Чернуха - это в реале спившийся Псков и Питер, это правоохранительный бизнес, который давно догнал наркотики и войну. А Звягинцев - какая это чернуха? Это - театр. Театр жестокости в документальной стилистике. Но не просто жестокости, а той бездны распада, на которую способен человек, Звягинцев не боится. И не потому, что он Вестник, а потому, что правда - это его язык. Даже на моей памяти много людей, которым можно было бы поставить при жизни бюст на родине, а потом жизнь давала трещину, и герои сгорали в запое. Таков человек как он есть. То есть и таким человек бывает. И это логично. Масштаб личности подразумевает масштаб эмоций. И масштаб слабости, масштаб крайностей. А герой - это всегда масштаб. Да и среднестатистический человек - не дурилка картонная. Его делал Бог, да так, чтобы не заскучать. При всей своей тяге к жанру, концепция человека у Звягинцева (а люди у него - только протагонисты) близка к Достоевскому "Записок из подполья". Такая же клевета на великого революционного писателя Чернышевского и сны Веры Павловны. А вот его сатира - это даже не Гоголь. Все-таки Гоголь смеется, а Звягинцеву не до смеха. Как и Достоевскому "Бесов". Как и Христу, когда говорит о гробах повапленных.

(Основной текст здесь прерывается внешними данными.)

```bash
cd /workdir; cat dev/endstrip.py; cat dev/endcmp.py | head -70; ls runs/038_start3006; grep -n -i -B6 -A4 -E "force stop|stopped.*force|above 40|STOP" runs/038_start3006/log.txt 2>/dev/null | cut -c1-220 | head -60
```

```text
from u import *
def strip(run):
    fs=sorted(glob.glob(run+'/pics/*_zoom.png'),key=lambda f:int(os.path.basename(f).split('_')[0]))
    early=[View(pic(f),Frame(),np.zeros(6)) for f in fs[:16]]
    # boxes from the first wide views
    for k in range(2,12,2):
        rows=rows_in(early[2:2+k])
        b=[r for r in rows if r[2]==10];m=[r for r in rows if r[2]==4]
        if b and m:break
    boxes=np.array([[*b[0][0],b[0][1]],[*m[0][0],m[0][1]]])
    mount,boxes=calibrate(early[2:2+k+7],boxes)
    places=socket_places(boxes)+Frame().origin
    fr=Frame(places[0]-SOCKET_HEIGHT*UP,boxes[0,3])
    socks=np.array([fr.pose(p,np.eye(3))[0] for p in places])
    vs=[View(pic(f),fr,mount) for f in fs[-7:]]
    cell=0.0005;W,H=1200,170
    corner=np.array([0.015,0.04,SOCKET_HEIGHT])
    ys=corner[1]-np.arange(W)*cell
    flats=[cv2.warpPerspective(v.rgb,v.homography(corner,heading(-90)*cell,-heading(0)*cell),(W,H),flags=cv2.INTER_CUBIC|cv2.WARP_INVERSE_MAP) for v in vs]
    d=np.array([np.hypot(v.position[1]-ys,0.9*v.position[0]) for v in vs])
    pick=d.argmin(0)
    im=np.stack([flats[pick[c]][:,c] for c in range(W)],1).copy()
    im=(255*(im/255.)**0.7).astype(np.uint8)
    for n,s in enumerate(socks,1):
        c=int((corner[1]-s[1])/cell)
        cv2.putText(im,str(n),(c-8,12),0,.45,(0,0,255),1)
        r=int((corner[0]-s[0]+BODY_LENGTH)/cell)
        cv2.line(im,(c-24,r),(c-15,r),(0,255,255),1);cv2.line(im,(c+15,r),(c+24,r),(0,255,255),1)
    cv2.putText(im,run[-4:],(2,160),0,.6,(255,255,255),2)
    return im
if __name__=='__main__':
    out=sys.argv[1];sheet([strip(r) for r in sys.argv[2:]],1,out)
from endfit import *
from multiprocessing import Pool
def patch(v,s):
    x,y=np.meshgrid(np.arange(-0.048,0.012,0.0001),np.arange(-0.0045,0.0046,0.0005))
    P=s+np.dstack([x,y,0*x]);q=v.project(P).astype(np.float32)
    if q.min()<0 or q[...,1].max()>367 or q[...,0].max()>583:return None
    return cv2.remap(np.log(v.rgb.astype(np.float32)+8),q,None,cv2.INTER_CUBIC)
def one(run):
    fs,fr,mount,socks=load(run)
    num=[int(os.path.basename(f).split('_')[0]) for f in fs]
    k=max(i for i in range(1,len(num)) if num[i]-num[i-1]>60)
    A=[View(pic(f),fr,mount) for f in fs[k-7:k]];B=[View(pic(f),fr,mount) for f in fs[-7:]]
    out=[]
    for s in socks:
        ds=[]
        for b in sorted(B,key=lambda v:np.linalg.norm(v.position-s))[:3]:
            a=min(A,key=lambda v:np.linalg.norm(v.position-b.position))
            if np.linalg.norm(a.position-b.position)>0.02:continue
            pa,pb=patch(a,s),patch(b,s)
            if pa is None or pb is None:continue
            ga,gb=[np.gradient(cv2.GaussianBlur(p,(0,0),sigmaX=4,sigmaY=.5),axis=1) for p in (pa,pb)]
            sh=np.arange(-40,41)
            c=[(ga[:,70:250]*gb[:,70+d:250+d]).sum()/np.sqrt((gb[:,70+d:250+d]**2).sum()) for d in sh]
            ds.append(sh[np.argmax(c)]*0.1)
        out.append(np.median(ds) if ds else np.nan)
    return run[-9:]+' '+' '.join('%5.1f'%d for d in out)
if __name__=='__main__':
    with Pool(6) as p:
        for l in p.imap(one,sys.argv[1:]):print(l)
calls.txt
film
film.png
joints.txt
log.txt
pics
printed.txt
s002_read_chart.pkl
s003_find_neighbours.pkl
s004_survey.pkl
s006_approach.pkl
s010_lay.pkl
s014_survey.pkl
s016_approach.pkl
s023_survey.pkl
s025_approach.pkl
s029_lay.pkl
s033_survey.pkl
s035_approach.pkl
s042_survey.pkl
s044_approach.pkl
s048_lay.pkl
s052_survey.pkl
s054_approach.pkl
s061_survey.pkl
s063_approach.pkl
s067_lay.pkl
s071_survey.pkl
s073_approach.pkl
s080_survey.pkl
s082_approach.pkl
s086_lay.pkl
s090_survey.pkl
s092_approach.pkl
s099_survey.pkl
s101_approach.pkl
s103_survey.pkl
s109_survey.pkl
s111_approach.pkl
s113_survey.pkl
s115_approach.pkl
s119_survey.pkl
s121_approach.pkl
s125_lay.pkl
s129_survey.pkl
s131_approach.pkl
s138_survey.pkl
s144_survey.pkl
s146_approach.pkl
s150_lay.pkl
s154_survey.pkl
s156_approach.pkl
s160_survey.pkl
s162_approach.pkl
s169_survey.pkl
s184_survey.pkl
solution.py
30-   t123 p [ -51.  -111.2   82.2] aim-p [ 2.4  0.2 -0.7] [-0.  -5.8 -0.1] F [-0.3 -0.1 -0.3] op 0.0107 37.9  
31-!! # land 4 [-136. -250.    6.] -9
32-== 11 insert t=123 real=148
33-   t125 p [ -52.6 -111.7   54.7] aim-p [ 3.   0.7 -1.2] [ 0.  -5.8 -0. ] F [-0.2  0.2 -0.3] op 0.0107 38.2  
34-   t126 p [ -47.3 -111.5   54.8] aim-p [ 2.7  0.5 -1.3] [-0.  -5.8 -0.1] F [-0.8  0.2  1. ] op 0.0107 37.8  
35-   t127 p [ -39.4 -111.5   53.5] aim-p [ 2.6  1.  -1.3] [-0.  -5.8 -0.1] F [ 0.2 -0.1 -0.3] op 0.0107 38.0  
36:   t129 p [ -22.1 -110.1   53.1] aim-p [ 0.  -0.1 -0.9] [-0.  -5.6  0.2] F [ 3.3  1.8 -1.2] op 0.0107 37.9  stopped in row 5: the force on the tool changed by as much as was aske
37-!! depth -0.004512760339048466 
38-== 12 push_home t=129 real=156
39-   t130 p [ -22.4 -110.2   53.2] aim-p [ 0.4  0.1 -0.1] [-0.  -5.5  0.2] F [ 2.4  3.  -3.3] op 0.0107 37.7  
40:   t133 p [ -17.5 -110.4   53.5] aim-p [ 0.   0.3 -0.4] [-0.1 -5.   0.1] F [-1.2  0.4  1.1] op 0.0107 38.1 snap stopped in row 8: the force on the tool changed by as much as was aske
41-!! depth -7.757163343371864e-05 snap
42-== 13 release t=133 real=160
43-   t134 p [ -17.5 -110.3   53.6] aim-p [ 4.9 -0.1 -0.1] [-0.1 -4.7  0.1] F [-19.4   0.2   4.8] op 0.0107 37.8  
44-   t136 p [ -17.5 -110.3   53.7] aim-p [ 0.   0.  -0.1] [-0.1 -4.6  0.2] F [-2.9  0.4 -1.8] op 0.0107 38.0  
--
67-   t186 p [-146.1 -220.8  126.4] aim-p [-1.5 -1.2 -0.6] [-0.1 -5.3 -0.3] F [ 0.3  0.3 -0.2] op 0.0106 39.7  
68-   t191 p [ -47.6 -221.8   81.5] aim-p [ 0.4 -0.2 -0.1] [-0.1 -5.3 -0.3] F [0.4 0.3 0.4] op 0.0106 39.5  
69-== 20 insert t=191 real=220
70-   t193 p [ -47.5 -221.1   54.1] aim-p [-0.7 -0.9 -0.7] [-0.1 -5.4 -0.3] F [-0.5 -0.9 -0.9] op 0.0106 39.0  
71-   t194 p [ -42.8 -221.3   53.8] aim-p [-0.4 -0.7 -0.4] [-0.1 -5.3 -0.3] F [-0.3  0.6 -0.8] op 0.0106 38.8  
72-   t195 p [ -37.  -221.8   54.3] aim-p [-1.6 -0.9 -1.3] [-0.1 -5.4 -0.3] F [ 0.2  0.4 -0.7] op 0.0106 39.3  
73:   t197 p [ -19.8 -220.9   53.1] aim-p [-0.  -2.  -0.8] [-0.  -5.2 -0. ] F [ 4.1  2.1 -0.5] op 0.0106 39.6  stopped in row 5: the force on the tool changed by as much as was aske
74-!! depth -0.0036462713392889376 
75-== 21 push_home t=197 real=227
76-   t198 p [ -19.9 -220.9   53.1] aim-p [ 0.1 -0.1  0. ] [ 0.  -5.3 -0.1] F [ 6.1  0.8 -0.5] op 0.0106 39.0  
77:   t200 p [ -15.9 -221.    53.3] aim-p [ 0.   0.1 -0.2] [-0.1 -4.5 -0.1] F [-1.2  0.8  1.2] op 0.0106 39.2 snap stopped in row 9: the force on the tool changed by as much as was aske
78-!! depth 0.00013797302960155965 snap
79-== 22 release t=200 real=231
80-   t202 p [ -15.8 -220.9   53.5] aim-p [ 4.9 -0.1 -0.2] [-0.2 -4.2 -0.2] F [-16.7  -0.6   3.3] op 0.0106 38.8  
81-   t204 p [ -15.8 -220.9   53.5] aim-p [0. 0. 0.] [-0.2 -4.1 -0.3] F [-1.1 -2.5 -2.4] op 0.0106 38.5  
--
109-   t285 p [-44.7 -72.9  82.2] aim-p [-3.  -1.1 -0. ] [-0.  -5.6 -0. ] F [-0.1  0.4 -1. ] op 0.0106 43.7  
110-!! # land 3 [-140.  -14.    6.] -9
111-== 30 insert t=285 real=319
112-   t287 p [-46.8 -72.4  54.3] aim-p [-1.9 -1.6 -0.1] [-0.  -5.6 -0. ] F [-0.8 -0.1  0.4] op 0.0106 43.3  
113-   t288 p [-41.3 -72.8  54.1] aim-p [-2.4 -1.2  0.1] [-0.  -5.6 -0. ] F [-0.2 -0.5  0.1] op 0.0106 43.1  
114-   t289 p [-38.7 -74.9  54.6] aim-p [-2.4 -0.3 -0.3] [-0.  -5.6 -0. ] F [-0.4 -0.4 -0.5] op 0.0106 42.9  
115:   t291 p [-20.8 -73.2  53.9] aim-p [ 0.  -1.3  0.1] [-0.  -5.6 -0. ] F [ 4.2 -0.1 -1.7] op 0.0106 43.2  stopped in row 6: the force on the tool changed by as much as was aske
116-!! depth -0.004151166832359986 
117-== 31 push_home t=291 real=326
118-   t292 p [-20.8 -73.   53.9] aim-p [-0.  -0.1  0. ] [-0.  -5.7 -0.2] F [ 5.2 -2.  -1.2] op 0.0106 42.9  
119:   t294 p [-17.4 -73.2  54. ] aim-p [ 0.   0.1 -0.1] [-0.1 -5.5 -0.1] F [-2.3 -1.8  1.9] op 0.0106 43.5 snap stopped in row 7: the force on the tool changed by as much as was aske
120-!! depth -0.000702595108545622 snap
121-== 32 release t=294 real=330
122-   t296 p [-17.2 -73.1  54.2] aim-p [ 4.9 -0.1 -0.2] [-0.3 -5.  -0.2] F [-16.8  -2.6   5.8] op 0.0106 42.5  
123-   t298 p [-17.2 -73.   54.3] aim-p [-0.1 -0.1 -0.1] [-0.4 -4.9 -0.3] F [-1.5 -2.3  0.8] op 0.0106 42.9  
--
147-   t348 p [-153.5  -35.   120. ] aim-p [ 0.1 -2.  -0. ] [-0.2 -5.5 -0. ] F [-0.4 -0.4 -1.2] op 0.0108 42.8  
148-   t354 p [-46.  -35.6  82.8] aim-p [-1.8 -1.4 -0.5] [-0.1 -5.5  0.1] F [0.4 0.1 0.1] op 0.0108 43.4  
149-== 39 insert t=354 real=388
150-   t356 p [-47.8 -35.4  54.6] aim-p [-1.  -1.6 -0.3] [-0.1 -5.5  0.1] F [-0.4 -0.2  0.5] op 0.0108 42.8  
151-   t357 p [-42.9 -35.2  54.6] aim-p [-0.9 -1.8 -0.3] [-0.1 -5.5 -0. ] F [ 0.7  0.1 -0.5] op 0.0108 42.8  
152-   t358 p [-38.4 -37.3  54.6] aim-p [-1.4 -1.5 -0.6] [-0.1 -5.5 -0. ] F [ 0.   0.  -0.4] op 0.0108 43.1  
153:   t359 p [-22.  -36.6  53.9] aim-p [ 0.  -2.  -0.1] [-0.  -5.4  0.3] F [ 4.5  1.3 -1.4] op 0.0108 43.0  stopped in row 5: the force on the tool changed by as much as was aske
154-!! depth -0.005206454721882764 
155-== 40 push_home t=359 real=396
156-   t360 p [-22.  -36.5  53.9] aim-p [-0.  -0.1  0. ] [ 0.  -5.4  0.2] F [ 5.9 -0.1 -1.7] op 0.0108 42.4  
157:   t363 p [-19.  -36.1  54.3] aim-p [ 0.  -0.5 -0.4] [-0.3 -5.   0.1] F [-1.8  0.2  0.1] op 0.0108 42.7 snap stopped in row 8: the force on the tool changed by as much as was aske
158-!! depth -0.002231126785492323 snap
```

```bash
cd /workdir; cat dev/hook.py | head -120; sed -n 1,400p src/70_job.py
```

В сущности сатира в своем самом беспощадном виде - это священный жанр, она клеймит бесов. И "Левиафан" кишмя кишит этой публикой: безликие секьюрити и бандиты в спортивке, следователь-робот и судья-пономарь, уголовник на губернаторском троне и его подельники в сероватых и синих погонах. Но, прежде, чем в финале показать дьяволицу в черной монашеской рясе - жирная точка всей этой истории, - Звягинцев любуется лицом молодой прихожанки, которая слушает местного первосвященника, и в ее лице отражается евангельский свет. Бог говорит даже через политика от церкви. Даже через папу, вышедшего из пиратов. Даже, когда он передергивает, как последний Антихрист. Даже через бесноватого, потому, что одержимость бесами - это испытание. Не только для одержимых.